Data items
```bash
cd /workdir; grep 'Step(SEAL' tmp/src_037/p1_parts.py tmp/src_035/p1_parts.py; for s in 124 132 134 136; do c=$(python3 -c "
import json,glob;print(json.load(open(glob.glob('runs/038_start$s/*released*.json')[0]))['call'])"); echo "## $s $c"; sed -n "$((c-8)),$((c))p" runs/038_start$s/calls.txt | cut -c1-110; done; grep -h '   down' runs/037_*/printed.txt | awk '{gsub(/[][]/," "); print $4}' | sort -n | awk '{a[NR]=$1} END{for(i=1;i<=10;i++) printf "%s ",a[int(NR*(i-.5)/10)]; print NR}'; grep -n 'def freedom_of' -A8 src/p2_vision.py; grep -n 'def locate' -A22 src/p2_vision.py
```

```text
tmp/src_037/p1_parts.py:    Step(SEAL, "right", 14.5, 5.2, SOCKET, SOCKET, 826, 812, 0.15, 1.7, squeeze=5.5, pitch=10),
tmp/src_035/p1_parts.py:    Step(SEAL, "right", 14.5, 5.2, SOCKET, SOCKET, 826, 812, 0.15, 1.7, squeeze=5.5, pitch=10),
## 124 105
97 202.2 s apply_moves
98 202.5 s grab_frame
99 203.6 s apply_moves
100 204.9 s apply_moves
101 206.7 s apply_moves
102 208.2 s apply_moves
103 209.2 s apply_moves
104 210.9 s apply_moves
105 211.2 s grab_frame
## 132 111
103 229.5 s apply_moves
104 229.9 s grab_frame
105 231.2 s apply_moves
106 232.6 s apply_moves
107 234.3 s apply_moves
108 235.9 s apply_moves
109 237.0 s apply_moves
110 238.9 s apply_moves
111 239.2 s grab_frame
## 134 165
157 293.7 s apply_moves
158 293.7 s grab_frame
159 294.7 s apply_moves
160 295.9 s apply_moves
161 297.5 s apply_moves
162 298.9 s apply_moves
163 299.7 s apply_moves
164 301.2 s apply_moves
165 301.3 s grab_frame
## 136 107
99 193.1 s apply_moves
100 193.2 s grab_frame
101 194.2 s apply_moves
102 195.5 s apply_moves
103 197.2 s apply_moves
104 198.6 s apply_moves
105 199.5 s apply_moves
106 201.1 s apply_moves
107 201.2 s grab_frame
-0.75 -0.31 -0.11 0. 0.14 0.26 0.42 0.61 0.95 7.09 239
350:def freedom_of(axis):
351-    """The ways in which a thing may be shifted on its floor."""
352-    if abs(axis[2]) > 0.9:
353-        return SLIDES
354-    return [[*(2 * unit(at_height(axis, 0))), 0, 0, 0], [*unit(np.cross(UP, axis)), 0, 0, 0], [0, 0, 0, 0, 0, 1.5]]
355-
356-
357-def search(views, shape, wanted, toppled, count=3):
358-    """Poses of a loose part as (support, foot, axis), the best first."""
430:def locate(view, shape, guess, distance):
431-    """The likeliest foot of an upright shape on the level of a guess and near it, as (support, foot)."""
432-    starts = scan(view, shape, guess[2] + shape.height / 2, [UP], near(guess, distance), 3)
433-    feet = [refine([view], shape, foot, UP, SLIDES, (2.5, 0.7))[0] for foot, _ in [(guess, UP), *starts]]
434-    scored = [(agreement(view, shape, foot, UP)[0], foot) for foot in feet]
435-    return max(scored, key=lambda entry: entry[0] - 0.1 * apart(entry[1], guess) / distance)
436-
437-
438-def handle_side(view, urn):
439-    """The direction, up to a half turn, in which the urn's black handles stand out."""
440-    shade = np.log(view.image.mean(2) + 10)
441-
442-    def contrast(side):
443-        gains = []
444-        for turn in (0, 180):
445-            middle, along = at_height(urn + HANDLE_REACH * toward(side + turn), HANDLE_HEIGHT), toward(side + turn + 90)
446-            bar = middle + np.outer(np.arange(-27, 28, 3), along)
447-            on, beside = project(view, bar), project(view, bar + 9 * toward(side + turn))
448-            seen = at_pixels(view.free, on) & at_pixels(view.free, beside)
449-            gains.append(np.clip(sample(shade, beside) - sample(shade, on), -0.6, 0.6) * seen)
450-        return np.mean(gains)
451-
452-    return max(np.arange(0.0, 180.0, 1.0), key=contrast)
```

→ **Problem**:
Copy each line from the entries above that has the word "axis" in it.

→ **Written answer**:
350:def freedom_of(axis):
352-    if abs(axis[2]) > 0.9:
354-    return [[*(2 * unit(at_height(axis, 0))), 0, 0, 0], [*unit(np.cross(UP, axis)), 0, 0, 0], [0, 0, 0, 0, 0, 1.5]]
358-    """Poses of a loose part as (support, foot, axis), the best first."""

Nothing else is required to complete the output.